Studio album by Excessive Force
- Released: 1993
- Genre: Industrial
- Length: 48:30
- Label: Wax Trax! Records, TVT Records
- Producer: Sascha Konietzko, Chris Shepard

Excessive Force chronology
| Conquer Your World (1991) | Gentle Death (1993) |  |

= Gentle Death =

Gentle Death is a 1993 album by Excessive Force, a KMFDM side project.

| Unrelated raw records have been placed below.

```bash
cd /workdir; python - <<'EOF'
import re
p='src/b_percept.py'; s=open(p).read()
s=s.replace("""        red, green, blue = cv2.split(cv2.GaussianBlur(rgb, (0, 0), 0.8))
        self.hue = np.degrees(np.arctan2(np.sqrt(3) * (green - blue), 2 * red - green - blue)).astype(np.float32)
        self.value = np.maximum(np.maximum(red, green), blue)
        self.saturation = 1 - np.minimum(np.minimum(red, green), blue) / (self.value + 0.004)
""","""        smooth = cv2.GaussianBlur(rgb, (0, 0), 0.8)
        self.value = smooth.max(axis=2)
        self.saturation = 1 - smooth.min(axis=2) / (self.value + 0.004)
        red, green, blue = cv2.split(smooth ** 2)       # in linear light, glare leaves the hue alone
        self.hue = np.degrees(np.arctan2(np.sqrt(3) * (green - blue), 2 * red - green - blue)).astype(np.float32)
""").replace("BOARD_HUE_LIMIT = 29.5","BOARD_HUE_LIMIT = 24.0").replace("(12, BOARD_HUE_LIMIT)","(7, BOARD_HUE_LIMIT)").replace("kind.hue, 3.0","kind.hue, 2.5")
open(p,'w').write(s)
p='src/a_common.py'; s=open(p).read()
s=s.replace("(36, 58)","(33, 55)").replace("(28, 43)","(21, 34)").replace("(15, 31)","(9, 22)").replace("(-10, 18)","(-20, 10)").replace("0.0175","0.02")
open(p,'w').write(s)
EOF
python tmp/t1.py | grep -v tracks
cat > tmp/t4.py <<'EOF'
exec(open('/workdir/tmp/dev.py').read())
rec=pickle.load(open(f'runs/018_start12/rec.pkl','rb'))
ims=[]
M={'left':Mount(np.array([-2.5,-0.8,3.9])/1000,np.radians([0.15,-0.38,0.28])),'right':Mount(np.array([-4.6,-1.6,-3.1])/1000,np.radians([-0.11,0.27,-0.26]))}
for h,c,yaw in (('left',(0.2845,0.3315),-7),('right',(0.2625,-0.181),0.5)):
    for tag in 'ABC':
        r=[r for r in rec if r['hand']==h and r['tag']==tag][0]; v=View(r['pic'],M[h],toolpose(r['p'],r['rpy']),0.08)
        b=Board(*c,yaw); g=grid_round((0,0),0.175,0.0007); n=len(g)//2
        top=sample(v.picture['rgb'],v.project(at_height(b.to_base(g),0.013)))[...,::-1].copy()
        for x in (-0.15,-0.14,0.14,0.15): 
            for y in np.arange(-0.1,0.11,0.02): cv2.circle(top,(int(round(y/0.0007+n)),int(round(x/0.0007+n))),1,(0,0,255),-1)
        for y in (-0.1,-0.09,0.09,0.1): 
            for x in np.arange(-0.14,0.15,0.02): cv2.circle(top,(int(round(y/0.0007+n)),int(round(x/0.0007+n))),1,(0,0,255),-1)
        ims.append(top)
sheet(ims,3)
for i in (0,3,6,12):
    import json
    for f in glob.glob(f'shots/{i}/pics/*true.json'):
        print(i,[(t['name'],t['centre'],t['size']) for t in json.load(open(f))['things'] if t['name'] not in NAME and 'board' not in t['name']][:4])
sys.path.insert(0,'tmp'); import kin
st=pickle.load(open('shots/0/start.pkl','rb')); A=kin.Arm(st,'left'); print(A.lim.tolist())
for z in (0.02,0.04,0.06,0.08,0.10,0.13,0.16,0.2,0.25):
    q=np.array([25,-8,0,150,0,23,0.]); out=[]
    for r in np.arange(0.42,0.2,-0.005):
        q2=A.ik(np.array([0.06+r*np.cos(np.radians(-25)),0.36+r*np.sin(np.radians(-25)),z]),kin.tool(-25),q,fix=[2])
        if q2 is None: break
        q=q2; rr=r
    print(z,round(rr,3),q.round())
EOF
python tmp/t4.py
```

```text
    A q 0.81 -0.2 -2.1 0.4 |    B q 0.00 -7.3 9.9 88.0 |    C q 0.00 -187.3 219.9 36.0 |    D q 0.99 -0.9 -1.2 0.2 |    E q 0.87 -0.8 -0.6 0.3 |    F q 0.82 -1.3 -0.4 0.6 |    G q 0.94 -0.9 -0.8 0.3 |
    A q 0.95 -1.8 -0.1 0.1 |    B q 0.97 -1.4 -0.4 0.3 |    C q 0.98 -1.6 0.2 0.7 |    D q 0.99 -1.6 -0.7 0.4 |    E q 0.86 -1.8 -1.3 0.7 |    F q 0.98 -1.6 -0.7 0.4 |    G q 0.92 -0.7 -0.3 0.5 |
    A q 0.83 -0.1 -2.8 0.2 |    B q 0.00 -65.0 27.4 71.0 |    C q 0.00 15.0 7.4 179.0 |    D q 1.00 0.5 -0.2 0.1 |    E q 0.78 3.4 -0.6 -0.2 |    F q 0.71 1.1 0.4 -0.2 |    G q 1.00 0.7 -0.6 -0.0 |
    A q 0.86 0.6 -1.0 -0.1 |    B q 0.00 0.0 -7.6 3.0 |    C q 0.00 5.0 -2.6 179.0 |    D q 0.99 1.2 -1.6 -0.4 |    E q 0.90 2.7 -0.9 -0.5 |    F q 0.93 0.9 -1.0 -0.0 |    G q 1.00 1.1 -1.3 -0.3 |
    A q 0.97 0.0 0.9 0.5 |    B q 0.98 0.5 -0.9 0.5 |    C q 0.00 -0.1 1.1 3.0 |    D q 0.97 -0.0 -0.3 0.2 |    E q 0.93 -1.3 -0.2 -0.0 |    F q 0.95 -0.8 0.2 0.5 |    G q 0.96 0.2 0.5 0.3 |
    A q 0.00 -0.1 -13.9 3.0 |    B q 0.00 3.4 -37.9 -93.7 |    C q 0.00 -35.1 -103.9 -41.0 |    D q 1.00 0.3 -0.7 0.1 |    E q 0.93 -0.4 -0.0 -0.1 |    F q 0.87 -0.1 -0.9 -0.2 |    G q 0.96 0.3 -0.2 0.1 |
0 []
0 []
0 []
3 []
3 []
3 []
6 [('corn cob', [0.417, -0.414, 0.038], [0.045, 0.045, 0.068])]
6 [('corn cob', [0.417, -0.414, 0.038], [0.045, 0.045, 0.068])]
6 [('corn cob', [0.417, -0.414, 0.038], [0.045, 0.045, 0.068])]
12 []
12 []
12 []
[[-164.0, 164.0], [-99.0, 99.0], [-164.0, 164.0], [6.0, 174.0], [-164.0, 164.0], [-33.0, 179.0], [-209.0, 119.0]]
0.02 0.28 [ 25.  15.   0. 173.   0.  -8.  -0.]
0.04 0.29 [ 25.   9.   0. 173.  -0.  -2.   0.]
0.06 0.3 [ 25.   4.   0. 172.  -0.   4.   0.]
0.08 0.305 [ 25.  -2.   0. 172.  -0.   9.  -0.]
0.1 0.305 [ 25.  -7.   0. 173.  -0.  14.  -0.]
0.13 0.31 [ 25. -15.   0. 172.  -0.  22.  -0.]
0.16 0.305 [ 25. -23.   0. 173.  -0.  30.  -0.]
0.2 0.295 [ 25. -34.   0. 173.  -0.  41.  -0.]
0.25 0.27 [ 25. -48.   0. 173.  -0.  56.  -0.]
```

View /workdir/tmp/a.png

On November 6, 2007, this album was re-released with remastered audio as well as the "Blitzkrieg" single as bonus tracks.

==Track listing==

| No. | Title | Length |
|---|---|---|
| 1. | "Violent Peace (Bitch Mix)" | 4:44 |
| 2. | "Blitzkrieg (Sturzkampf)" | 3:27 |
| 3. | "Divebomb" | 6:04 |
| 4. | "Gentle Death" | 5:02 |
| 5. | "Pigfaced" | 5:12 |
| 6. | "Desperate State" | 6:30 |
| 7. | "Queen Bitch" | 3:53 |
| 8. | "Leather Clad Dub" | 5:36 |
| 9. | "Blitzkrieg (Reprise)" | 4:07 |
| 10. | "Stormraiser" | 3:46 |
| Total length: |  | 48:30 |

2007 reissue bonus tracks
| No. | Title | Length |
|---|---|---|
| 11. | "Violent Peace" | 5:47 |
| 12. | "Blitzkrieg" | 6:18 |
| 13. | "Leather Clad Warrior" | 6:20 |
| Total length: |  | 66:55 |

==Personnel==
- Sascha Konietzko – vocals, programming, and drums
- Günter Schulz – guitar (2, 8, 9, 12, 13)
- Mark Durante – guitar (3–5)
- En Esch – guitar (6)
- Liz Torres – vocals (1, 6, 7, 11)
- George Booker – vocals (6)
- Evie Camp – vocals (3, 4)
- Meechie Faire – vocals (5)

==Reception==
The Trouser Press Guide to '90s Rock wrote that it "plays like a half finished KMFDM album".